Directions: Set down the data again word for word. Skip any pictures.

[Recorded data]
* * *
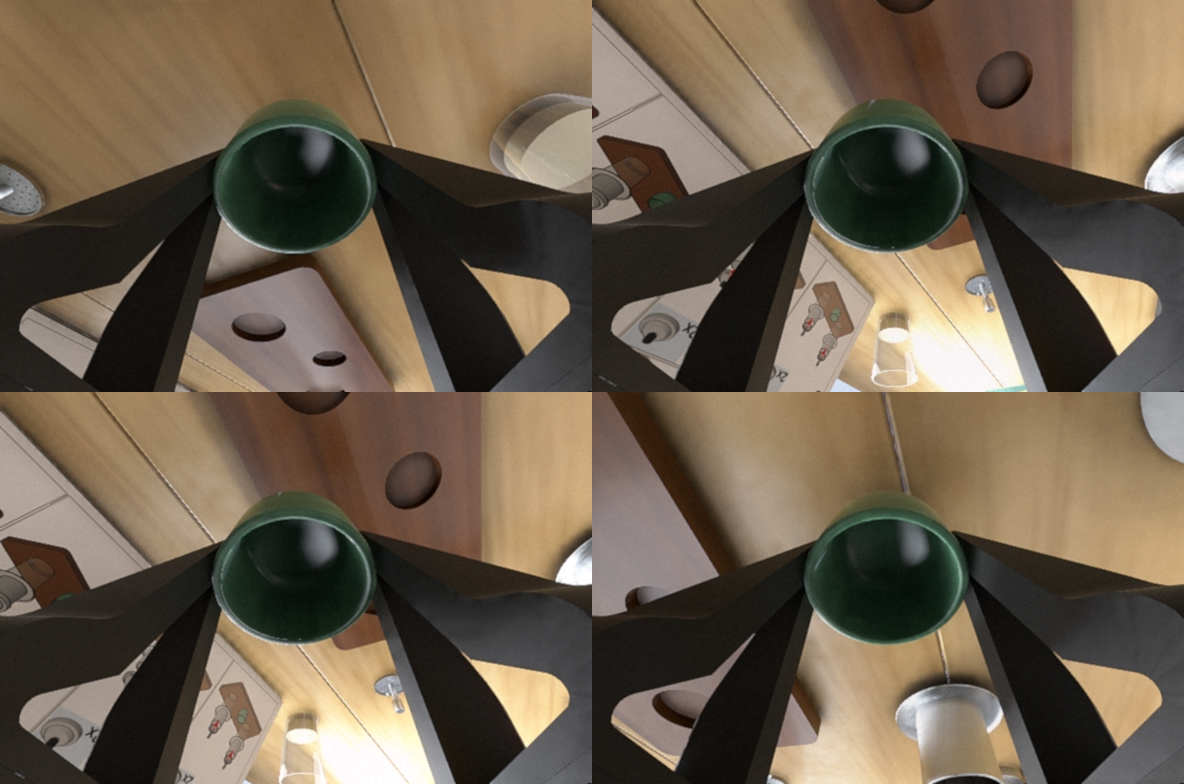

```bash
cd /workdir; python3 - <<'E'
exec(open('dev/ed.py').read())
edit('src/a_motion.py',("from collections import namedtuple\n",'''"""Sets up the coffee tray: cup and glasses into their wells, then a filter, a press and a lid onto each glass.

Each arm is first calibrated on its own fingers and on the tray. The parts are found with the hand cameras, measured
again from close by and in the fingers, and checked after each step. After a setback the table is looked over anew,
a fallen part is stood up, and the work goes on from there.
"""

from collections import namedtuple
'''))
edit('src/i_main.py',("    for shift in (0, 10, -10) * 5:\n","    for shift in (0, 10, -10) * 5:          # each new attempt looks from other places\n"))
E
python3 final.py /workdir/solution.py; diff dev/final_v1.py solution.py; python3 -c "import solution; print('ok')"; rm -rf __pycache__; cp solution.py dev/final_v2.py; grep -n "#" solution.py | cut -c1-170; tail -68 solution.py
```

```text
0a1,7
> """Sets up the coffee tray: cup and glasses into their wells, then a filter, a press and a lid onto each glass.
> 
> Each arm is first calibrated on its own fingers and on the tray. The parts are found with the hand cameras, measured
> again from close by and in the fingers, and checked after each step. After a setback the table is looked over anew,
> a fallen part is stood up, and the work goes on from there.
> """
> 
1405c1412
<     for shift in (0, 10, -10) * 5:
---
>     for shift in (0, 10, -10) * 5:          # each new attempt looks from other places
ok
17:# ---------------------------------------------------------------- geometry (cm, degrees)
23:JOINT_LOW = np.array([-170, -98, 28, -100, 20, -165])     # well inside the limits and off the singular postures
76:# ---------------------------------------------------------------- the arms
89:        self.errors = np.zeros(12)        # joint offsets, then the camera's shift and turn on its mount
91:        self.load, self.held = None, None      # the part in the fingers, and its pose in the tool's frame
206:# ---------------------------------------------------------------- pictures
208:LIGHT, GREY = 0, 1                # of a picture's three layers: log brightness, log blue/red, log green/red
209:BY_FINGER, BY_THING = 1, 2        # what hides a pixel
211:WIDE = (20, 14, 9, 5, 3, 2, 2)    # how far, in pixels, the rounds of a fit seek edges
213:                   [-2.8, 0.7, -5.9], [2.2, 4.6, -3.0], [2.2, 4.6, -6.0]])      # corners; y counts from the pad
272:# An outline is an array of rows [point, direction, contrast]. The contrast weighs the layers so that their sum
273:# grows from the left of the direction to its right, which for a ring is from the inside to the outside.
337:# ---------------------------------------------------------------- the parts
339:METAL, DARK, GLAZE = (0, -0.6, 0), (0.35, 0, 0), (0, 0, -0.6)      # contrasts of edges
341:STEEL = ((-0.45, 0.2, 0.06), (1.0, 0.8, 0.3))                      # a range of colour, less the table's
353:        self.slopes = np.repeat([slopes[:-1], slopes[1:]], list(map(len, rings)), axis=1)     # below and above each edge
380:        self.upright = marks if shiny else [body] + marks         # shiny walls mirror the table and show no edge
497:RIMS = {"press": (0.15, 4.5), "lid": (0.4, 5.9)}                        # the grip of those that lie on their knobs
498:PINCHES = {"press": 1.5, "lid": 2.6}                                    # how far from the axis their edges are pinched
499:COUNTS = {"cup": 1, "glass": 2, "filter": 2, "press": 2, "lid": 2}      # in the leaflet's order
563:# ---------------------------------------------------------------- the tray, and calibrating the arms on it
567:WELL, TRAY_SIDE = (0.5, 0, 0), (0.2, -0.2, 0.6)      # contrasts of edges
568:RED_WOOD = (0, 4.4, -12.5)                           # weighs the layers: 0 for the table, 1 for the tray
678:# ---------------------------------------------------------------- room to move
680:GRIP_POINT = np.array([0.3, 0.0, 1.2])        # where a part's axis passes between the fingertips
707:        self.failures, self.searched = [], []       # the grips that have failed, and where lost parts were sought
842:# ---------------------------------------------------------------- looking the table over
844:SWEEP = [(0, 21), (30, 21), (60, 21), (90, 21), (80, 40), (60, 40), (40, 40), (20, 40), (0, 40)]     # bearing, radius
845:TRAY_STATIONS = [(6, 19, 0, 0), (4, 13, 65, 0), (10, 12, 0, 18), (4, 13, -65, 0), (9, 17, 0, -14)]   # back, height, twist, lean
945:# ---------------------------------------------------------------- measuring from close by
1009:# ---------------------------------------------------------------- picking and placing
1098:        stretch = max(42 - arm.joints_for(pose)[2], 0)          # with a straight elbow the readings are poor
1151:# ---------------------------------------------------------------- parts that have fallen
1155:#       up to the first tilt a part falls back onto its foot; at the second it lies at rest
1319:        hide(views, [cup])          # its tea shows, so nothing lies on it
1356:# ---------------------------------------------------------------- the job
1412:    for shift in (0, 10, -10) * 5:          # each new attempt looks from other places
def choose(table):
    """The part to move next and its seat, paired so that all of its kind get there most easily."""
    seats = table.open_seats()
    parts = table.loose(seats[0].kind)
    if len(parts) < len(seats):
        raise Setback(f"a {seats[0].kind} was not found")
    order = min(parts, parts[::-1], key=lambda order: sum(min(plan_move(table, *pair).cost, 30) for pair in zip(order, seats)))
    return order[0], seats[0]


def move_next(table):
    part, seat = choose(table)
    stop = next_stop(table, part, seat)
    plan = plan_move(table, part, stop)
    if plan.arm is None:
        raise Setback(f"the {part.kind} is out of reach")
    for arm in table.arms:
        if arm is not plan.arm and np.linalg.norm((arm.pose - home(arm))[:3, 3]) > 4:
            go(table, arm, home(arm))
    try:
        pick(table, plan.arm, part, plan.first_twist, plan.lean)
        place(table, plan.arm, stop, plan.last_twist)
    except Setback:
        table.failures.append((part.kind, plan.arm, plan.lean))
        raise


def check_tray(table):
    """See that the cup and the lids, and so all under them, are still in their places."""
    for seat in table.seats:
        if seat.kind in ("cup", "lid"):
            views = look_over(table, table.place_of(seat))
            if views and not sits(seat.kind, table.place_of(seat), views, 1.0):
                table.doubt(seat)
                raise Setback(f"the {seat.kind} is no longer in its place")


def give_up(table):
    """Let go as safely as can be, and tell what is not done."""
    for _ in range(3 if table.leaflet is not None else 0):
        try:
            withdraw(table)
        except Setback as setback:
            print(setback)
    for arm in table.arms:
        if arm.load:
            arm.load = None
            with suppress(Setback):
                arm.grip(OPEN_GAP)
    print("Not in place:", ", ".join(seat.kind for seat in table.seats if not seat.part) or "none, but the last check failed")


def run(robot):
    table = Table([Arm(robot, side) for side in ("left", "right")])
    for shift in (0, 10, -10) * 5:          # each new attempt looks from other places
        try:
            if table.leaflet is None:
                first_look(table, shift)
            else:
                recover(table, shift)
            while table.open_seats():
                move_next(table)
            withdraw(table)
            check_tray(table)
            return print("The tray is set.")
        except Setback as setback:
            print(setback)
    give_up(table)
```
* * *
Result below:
```bash
cd /workdir; python3 - <<'E'
exec(open('dev/ed.py').read())
edit('src/a_motion.py',("from collections import namedtuple\n",'''"""Sets up the coffee tray: cup and glasses into their wells, then a filter, a press and a lid onto each glass.

Each arm is first calibrated on its own fingers and on the tray. The parts are found with the hand cameras, measured
again from close by and in the fingers, and checked after each step. After a setback the table is looked over anew,
a fallen part is stood up, and the work goes on from there.
"""

from collections import namedtuple
'''))
edit('src/i_main.py',("    for shift in (0, 10, -10) * 5:\n","    for shift in (0, 10, -10) * 5:          # each new attempt looks from other places\n"))
E
python3 final.py /workdir/solution.py; diff dev/final_v1.py solution.py; python3 -c "import solution; print('ok')"; rm -rf __pycache__; cp solution.py dev/final_v2.py; grep -n "#" solution.py | cut -c1-170; tail -68 solution.py
```

```text
0a1,7
> """Sets up the coffee tray: cup and glasses into their wells, then a filter, a press and a lid onto each glass.
> 
> Each arm is first calibrated on its own fingers and on the tray. The parts are found with the hand cameras, measured
> again from close by and in the fingers, and checked after each step. After a setback the table is looked over anew,
> a fallen part is stood up, and the work goes on from there.
> """
> 
1405c1412
<     for shift in (0, 10, -10) * 5:
---
>     for shift in (0, 10, -10) * 5:          # each new attempt looks from other places
ok
17:# ---------------------------------------------------------------- geometry (cm, degrees)
23:JOINT_LOW = np.array([-170, -98, 28, -100, 20, -165])     # well inside the limits and off the singular postures
76:# ---------------------------------------------------------------- the arms
89:        self.errors = np.zeros(12)        # joint offsets, then the camera's shift and turn on its mount
91:        self.load, self.held = None, None      # the part in the fingers, and its pose in the tool's frame
206:# ---------------------------------------------------------------- pictures
208:LIGHT, GREY = 0, 1                # of a picture's three layers: log brightness, log blue/red, log green/red
209:BY_FINGER, BY_THING = 1, 2        # what hides a pixel
211:WIDE = (20, 14, 9, 5, 3, 2, 2)    # how far, in pixels, the rounds of a fit seek edges
213:                   [-2.8, 0.7, -5.9], [2.2, 4.6, -3.0], [2.2, 4.6, -6.0]])      # corners; y counts from the pad
272:# An outline is an array of rows [point, direction, contrast]. The contrast weighs the layers so that their sum
273:# grows from the left of the direction to its right, which for a ring is from the inside to the outside.
337:# ---------------------------------------------------------------- the parts
339:METAL, DARK, GLAZE = (0, -0.6, 0), (0.35, 0, 0), (0, 0, -0.6)      # contrasts of edges
341:STEEL = ((-0.45, 0.2, 0.06), (1.0, 0.8, 0.3))                      # a range of colour, less the table's
353:        self.slopes = np.repeat([slopes[:-1], slopes[1:]], list(map(len, rings)), axis=1)     # below and above each edge
380:        self.upright = marks if shiny else [body] + marks         # shiny walls mirror the table and show no edge
497:RIMS = {"press": (0.15, 4.5), "lid": (0.4, 5.9)}                        # the grip of those that lie on their knobs
498:PINCHES = {"press": 1.5, "lid": 2.6}                                    # how far from the axis their edges are pinched
499:COUNTS = {"cup": 1, "glass": 2, "filter": 2, "press": 2, "lid": 2}      # in the leaflet's order
563:# ---------------------------------------------------------------- the tray, and calibrating the arms on it
567:WELL, TRAY_SIDE = (0.5, 0, 0), (0.2, -0.2, 0.6)      # contrasts of edges
568:RED_WOOD = (0, 4.4, -12.5)                           # weighs the layers: 0 for the table, 1 for the tray
678:# ---------------------------------------------------------------- room to move
680:GRIP_POINT = np.array([0.3, 0.0, 1.2])        # where a part's axis passes between the fingertips
707:        self.failures, self.searched = [], []       # the grips that have failed, and where lost parts were sought
842:# ---------------------------------------------------------------- looking the table over
844:SWEEP = [(0, 21), (30, 21), (60, 21), (90, 21), (80, 40), (60, 40), (40, 40), (20, 40), (0, 40)]     # bearing, radius
845:TRAY_STATIONS = [(6, 19, 0, 0), (4, 13, 65, 0), (10, 12, 0, 18), (4, 13, -65, 0), (9, 17, 0, -14)]   # back, height, twist, lean
945:# ---------------------------------------------------------------- measuring from close by
1009:# ---------------------------------------------------------------- picking and placing
1098:        stretch = max(42 - arm.joints_for(pose)[2], 0)          # with a straight elbow the readings are poor
1151:# ---------------------------------------------------------------- parts that have fallen
1155:#       up to the first tilt a part falls back onto its foot; at the second it lies at rest
1319:        hide(views, [cup])          # its tea shows, so nothing lies on it
1356:# ---------------------------------------------------------------- the job
1412:    for shift in (0, 10, -10) * 5:          # each new attempt looks from other places
def choose(table):
    """The part to move next and its seat, paired so that all of its kind get there most easily."""
    seats = table.open_seats()
    parts = table.loose(seats[0].kind)
    if len(parts) < len(seats):
        raise Setback(f"a {seats[0].kind} was not found")
    order = min(parts, parts[::-1], key=lambda order: sum(min(plan_move(table, *pair).cost, 30) for pair in zip(order, seats)))
    return order[0], seats[0]


def move_next(table):
    part, seat = choose(table)
    stop = next_stop(table, part, seat)
    plan = plan_move(table, part, stop)
    if plan.arm is None:
        raise Setback(f"the {part.kind} is out of reach")
    for arm in table.arms:
        if arm is not plan.arm and np.linalg.norm((arm.pose - home(arm))[:3, 3]) > 4:
            go(table, arm, home(arm))
    try:
        pick(table, plan.arm, part, plan.first_twist, plan.lean)
        place(table, plan.arm, stop, plan.last_twist)
    except Setback:
        table.failures.append((part.kind, plan.arm, plan.lean))
        raise


def check_tray(table):
    """See that the cup and the lids, and so all under them, are still in their places."""
    for seat in table.seats:
        if seat.kind in ("cup", "lid"):
            views = look_over(table, table.place_of(seat))
            if views and not sits(seat.kind, table.place_of(seat), views, 1.0):
                table.doubt(seat)
                raise Setback(f"the {seat.kind} is no longer in its place")


def give_up(table):
    """Let go as safely as can be, and tell what is not done."""
    for _ in range(3 if table.leaflet is not None else 0):
        try:
            withdraw(table)
        except Setback as setback:
            print(setback)
    for arm in table.arms:
        if arm.load:
            arm.load = None
            with suppress(Setback):
                arm.grip(OPEN_GAP)
    print("Not in place:", ", ".join(seat.kind for seat in table.seats if not seat.part) or "none, but the last check failed")


def run(robot):
    table = Table([Arm(robot, side) for side in ("left", "right")])
    for shift in (0, 10, -10) * 5:          # each new attempt looks from other places
        try:
            if table.leaflet is None:
                first_look(table, shift)
            else:
                recover(table, shift)
            while table.open_seats():
                move_next(table)
            withdraw(table)
            check_tray(table)
            return print("The tray is set.")
        except Setback as setback:
            print(setback)
    give_up(table)
```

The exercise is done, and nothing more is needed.